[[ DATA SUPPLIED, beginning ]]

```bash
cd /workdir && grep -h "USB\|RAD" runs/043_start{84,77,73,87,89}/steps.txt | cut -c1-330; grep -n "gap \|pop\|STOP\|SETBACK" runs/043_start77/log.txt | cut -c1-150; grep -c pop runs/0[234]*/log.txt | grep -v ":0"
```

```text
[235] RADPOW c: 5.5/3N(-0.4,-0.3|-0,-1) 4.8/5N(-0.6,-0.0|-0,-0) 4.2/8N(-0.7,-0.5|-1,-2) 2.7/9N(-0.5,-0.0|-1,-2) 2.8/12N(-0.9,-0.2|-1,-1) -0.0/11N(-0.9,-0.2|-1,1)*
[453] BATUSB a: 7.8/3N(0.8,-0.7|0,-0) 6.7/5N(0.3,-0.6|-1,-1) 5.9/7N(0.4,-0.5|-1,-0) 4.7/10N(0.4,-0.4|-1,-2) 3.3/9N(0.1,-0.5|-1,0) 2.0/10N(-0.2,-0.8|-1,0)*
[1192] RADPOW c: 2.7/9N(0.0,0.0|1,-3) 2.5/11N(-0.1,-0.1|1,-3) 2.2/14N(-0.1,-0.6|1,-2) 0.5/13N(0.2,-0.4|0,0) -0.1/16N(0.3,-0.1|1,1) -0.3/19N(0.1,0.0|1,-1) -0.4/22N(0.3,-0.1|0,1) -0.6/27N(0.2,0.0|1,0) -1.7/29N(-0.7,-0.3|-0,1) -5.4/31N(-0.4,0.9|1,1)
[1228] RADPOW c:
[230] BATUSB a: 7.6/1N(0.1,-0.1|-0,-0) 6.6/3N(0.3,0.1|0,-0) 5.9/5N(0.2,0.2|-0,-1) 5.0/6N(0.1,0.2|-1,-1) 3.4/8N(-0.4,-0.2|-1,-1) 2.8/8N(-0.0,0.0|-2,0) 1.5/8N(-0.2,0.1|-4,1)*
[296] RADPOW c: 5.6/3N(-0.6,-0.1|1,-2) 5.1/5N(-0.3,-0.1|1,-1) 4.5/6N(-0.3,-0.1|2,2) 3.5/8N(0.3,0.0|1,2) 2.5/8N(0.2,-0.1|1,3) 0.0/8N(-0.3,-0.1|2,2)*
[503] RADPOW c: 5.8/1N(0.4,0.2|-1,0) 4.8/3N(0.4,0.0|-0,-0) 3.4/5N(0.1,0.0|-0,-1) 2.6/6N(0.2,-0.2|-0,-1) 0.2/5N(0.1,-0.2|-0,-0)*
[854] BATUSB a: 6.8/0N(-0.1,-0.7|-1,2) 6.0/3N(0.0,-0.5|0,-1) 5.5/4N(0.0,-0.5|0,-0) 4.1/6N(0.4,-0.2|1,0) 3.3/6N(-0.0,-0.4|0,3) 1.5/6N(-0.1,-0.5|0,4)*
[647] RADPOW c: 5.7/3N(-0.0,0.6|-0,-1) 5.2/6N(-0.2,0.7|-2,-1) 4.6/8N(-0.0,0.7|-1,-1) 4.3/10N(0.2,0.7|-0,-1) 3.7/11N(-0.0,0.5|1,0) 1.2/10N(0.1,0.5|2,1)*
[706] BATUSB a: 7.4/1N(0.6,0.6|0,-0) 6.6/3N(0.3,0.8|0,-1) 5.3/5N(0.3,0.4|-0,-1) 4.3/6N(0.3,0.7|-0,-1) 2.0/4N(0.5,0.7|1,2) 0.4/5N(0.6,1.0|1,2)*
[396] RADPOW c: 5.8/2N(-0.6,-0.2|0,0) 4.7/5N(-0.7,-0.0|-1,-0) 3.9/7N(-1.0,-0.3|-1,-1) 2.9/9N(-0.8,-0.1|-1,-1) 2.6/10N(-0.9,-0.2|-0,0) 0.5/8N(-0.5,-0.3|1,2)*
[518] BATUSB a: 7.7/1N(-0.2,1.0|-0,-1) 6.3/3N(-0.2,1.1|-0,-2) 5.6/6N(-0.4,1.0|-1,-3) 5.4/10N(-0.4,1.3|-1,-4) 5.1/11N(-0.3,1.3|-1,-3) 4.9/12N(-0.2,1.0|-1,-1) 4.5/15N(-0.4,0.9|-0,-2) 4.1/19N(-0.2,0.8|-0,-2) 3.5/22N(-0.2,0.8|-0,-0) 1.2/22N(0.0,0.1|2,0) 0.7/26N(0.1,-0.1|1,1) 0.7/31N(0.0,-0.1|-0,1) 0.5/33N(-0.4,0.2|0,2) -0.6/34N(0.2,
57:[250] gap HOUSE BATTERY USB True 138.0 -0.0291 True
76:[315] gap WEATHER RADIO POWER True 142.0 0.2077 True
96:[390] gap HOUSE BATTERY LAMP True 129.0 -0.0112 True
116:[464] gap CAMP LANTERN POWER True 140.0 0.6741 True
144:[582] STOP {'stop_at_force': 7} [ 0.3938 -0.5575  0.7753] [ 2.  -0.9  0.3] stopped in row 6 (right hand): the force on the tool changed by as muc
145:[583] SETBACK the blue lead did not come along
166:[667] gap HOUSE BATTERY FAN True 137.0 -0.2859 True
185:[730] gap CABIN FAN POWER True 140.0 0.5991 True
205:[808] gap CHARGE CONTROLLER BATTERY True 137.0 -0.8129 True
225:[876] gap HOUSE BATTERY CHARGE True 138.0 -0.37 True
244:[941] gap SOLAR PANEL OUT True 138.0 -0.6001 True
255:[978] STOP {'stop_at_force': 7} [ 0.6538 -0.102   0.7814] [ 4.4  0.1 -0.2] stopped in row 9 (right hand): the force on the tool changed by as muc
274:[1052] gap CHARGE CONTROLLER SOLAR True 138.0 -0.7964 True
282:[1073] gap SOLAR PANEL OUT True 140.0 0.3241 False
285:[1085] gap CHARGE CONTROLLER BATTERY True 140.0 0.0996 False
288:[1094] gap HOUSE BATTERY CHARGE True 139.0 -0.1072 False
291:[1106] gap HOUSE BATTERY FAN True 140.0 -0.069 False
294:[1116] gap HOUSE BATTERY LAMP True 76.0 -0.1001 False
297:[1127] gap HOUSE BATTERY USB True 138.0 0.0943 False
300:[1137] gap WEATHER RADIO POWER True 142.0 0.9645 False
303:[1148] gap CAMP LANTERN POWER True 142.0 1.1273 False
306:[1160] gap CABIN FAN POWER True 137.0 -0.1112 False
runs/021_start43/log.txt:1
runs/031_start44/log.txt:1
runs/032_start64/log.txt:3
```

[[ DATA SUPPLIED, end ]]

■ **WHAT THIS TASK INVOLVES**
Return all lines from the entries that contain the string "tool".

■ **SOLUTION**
144:[582] STOP {'stop_at_force': 7} [ 0.3938 -0.5575  0.7753] [ 2.  -0.9  0.3] stopped in row 6 (right hand): the force on the tool changed by as muc
255:[978] STOP {'stop_at_force': 7} [ 0.6538 -0.102   0.7814] [ 4.4  0.1 -0.2] stopped in row 9 (right hand): the force on the tool changed by as muc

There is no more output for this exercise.